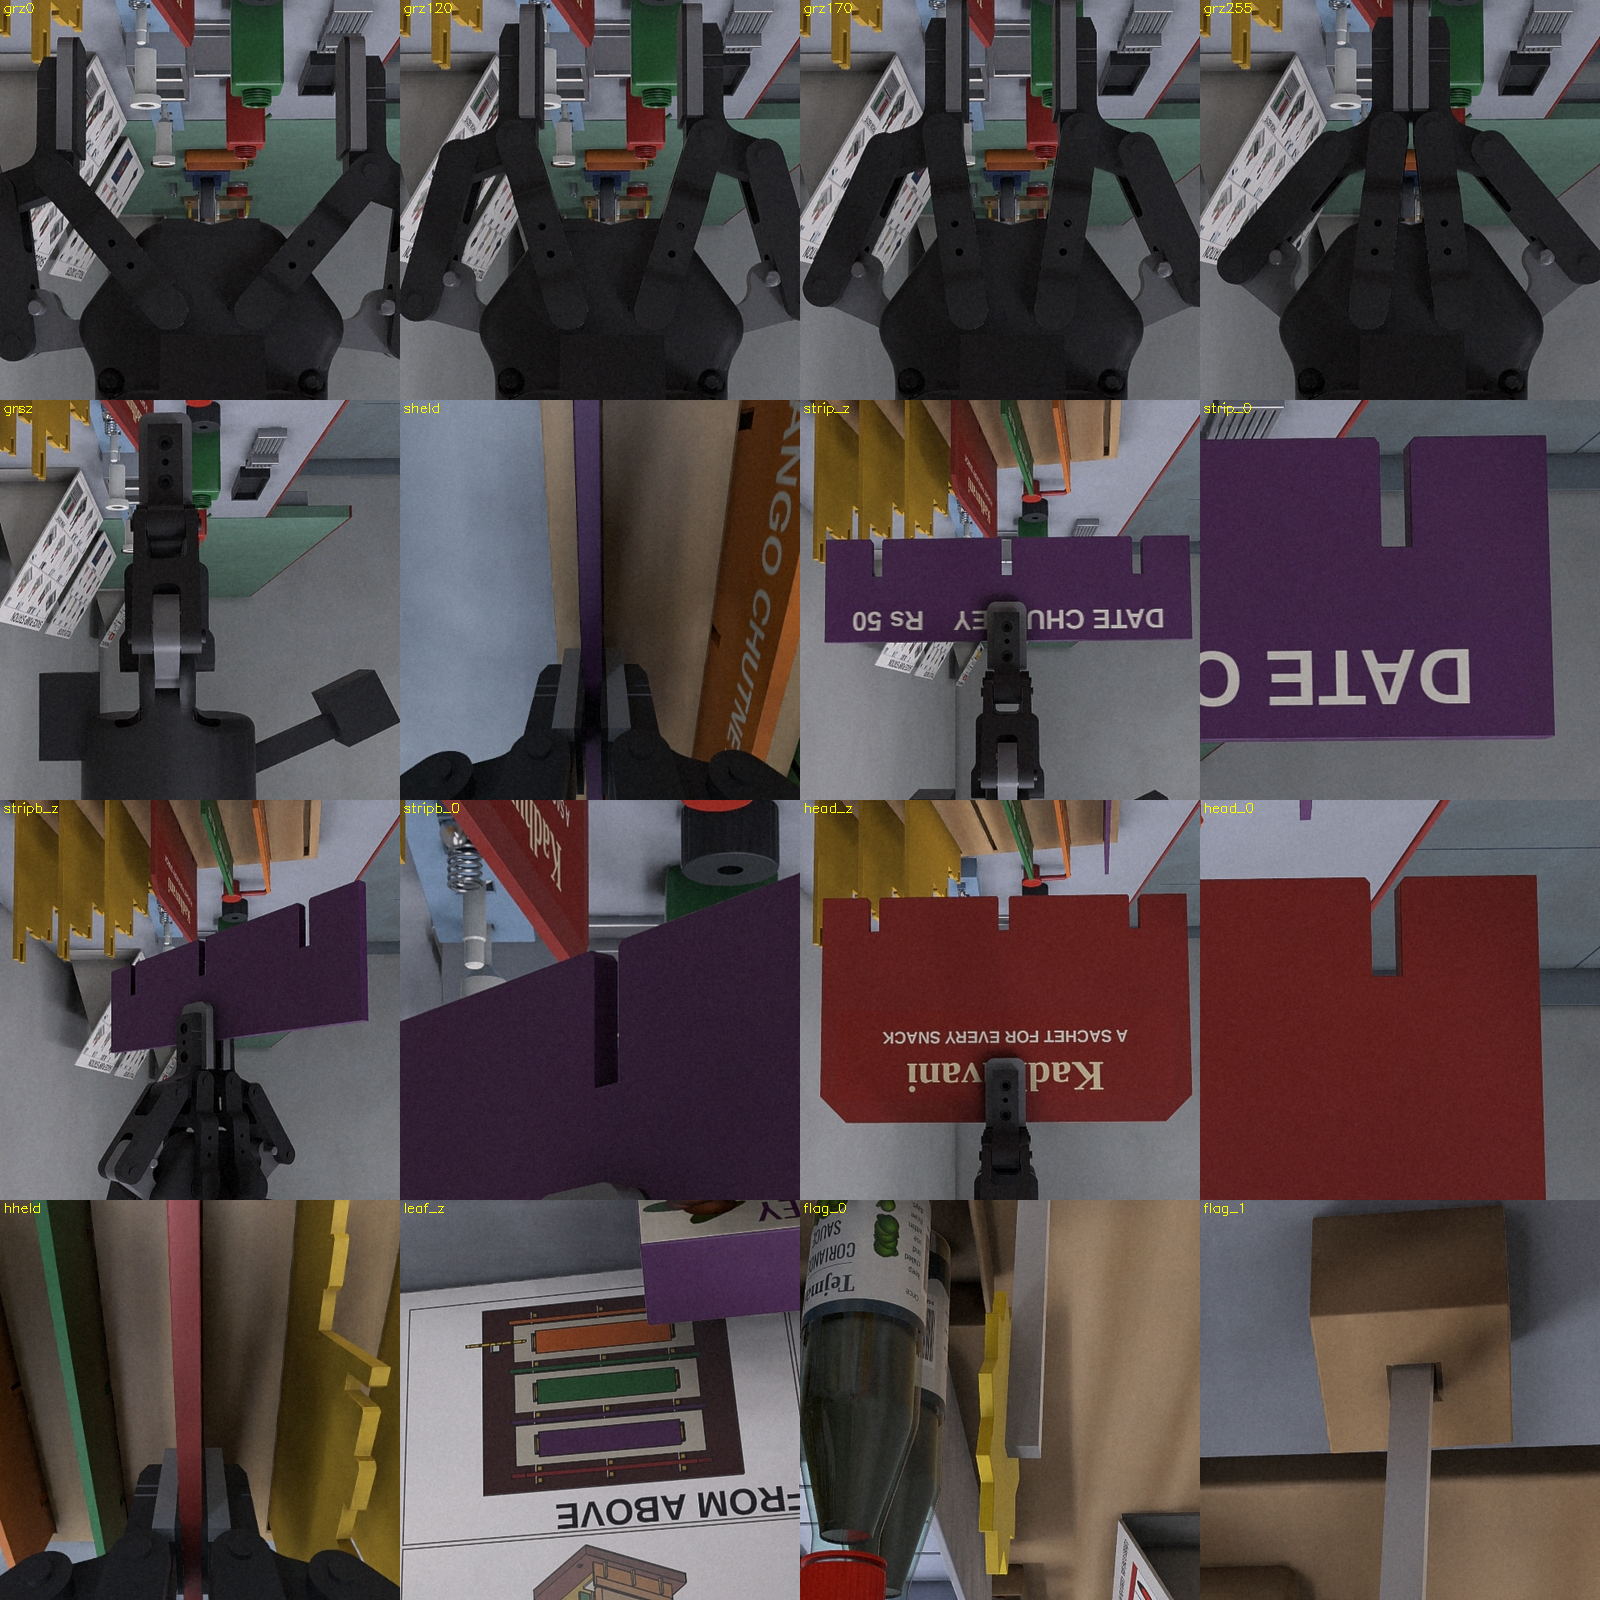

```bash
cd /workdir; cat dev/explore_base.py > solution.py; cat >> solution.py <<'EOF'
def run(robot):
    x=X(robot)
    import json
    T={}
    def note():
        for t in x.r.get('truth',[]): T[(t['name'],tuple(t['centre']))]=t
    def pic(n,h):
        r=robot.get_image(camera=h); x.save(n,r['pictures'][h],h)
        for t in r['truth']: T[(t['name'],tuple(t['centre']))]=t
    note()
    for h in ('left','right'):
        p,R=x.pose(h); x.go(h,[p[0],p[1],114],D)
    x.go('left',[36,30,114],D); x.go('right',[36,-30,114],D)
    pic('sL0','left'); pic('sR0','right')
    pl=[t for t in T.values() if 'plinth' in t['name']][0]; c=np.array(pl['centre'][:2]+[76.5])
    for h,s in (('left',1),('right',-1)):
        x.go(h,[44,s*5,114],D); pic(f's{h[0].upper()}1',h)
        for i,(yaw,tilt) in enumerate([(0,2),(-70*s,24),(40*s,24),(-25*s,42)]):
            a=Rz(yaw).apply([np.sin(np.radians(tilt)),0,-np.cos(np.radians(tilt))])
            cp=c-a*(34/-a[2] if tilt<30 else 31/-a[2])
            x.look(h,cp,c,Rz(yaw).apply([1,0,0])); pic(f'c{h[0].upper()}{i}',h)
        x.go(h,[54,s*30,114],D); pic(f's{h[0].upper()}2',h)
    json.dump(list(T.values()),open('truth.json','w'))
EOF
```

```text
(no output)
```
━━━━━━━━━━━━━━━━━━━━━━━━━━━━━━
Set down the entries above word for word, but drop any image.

```bash
cd /workdir; cat dev/explore_base.py > solution.py; cat >> solution.py <<'EOF'
def run(robot):
    x=X(robot)
    import json
    T={}
    def note():
        for t in x.r.get('truth',[]): T[(t['name'],tuple(t['centre']))]=t
    def pic(n,h):
        r=robot.get_image(camera=h); x.save(n,r['pictures'][h],h)
        for t in r['truth']: T[(t['name'],tuple(t['centre']))]=t
    note()
    for h in ('left','right'):
        p,R=x.pose(h); x.go(h,[p[0],p[1],114],D)
    x.go('left',[36,30,114],D); x.go('right',[36,-30,114],D)
    pic('sL0','left'); pic('sR0','right')
    pl=[t for t in T.values() if 'plinth' in t['name']][0]; c=np.array(pl['centre'][:2]+[76.5])
    for h,s in (('left',1),('right',-1)):
        x.go(h,[44,s*5,114],D); pic(f's{h[0].upper()}1',h)
        for i,(yaw,tilt) in enumerate([(0,2),(-70*s,24),(40*s,24),(-25*s,42)]):
            a=Rz(yaw).apply([np.sin(np.radians(tilt)),0,-np.cos(np.radians(tilt))])
            cp=c-a*(34/-a[2] if tilt<30 else 31/-a[2])
            x.look(h,cp,c,Rz(yaw).apply([1,0,0])); pic(f'c{h[0].upper()}{i}',h)
        x.go(h,[54,s*30,114],D); pic(f's{h[0].upper()}2',h)
    json.dump(list(T.values()),open('truth.json','w'))
EOF
```

```text
(no output)
```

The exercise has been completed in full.